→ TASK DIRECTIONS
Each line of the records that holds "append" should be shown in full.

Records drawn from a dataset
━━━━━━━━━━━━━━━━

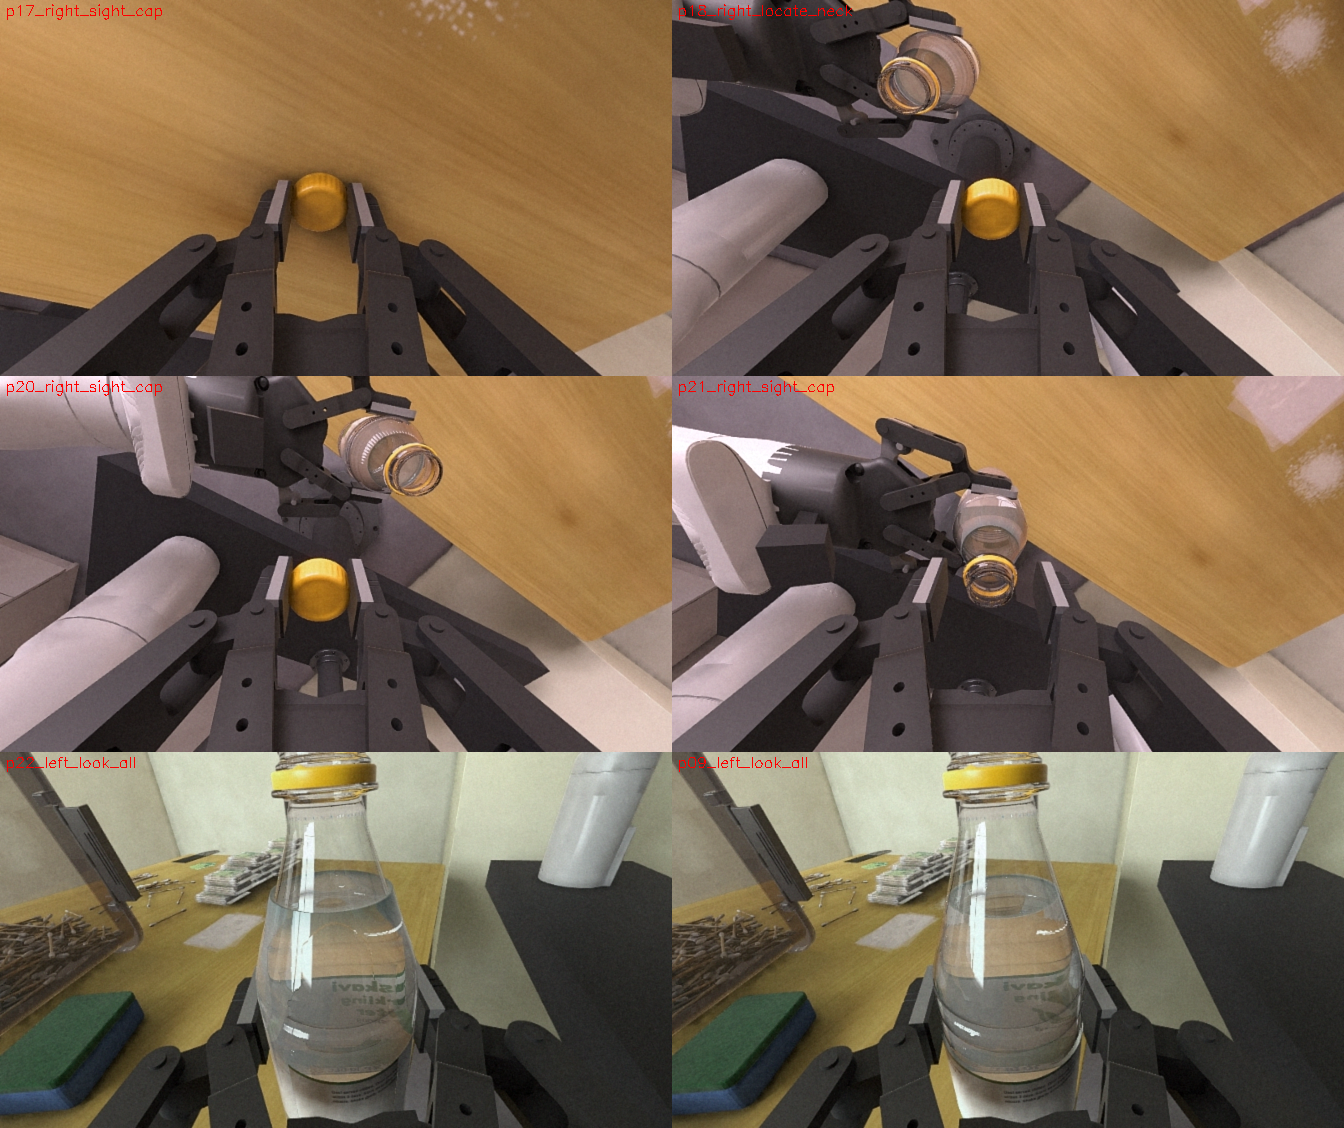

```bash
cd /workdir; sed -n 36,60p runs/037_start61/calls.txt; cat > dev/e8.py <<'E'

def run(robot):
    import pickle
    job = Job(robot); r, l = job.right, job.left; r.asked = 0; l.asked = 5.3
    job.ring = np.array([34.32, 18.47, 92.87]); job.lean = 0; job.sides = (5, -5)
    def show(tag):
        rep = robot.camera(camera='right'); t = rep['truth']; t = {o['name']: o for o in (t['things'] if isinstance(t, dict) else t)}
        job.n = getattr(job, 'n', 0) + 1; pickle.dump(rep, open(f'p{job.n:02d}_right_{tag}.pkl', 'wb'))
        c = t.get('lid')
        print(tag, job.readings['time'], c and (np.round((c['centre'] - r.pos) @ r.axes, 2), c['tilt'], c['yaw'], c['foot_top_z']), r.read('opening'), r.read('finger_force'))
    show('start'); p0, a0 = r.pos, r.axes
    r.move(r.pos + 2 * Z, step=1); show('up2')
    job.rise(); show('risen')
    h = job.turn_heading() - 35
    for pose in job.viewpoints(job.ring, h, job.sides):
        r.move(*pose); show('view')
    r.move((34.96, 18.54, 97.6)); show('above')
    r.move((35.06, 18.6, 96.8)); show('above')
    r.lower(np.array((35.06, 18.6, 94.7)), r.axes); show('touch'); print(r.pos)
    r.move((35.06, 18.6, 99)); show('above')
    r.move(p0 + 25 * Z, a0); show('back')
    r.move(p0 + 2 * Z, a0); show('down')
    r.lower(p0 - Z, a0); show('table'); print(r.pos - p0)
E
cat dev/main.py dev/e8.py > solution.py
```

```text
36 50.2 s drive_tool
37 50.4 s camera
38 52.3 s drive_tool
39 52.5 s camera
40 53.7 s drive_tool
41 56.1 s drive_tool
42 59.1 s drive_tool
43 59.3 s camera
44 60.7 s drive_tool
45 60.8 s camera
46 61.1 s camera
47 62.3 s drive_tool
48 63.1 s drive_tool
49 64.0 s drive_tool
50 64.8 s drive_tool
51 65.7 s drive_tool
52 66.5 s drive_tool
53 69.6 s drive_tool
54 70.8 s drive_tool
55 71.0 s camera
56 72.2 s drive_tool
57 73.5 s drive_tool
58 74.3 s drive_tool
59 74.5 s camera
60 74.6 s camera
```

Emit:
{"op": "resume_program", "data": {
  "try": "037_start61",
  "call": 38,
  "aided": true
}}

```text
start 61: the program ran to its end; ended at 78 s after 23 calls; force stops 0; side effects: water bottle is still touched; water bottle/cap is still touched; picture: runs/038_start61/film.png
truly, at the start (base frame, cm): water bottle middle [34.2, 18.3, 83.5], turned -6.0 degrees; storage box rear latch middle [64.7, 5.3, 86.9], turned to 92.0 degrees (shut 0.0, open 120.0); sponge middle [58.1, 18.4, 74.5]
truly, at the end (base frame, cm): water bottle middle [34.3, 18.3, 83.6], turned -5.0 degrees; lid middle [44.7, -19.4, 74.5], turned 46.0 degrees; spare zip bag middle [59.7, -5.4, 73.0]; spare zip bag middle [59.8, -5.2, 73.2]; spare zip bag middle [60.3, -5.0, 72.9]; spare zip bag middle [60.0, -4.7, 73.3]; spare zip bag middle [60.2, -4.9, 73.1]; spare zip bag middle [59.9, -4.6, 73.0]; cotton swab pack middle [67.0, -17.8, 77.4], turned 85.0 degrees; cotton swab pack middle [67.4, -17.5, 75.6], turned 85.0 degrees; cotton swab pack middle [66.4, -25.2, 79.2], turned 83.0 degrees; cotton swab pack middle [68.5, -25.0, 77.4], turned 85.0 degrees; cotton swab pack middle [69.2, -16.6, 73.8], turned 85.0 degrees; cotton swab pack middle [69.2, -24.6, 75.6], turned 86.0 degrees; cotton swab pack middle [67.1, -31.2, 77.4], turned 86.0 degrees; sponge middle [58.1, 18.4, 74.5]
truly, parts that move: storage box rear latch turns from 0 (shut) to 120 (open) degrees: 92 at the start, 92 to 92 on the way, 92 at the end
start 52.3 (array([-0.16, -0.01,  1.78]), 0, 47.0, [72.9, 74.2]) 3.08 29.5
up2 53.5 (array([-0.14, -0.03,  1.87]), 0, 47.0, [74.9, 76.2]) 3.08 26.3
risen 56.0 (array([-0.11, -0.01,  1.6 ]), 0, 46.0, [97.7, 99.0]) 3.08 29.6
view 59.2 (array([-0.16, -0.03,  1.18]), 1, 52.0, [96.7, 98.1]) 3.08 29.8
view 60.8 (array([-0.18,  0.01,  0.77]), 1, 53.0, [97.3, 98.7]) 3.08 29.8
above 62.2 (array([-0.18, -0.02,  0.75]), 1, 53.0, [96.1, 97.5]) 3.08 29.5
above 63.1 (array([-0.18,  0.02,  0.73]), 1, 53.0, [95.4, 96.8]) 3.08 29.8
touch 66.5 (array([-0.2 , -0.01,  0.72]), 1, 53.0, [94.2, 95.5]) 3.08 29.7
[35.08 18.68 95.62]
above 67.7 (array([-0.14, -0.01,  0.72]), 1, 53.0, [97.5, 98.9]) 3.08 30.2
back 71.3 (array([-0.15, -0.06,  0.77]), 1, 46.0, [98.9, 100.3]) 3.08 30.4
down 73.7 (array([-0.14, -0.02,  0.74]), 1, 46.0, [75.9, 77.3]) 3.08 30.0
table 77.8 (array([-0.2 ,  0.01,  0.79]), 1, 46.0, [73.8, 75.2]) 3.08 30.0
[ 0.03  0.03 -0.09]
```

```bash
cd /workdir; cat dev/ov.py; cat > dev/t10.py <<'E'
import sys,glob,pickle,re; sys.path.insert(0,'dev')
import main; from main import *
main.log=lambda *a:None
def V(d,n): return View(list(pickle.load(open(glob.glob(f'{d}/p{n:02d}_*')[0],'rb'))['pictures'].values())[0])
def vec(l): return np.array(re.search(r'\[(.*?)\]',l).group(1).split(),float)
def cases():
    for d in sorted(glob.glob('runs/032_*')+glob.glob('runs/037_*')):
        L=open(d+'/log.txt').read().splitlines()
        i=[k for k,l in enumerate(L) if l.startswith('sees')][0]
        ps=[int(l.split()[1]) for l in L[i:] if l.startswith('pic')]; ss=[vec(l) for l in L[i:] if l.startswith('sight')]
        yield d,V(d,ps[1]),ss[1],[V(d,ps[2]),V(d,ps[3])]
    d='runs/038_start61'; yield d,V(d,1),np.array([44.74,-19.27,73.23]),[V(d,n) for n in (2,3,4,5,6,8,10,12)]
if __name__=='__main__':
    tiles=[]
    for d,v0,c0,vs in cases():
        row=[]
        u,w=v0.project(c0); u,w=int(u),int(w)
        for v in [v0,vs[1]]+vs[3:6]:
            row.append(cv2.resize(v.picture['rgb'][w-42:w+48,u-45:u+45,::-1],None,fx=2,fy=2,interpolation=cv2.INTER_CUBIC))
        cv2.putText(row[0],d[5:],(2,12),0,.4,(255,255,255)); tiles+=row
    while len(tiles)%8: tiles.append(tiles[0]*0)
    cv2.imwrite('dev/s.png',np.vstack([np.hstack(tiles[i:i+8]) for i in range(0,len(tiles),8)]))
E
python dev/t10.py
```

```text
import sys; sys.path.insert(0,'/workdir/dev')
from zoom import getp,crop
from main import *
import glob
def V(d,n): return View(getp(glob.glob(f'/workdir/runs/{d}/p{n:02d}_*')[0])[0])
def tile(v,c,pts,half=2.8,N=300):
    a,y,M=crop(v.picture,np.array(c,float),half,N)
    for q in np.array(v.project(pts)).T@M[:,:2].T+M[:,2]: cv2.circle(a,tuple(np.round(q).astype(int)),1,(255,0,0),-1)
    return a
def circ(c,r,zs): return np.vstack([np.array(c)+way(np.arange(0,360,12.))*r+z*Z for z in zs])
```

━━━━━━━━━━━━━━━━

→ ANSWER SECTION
            row.append(cv2.resize(v.picture['rgb'][w-42:w+48,u-45:u+45,::-1],None,fx=2,fy=2,interpolation=cv2.INTER_CUBIC))
    while len(tiles)%8: tiles.append(tiles[0]*0)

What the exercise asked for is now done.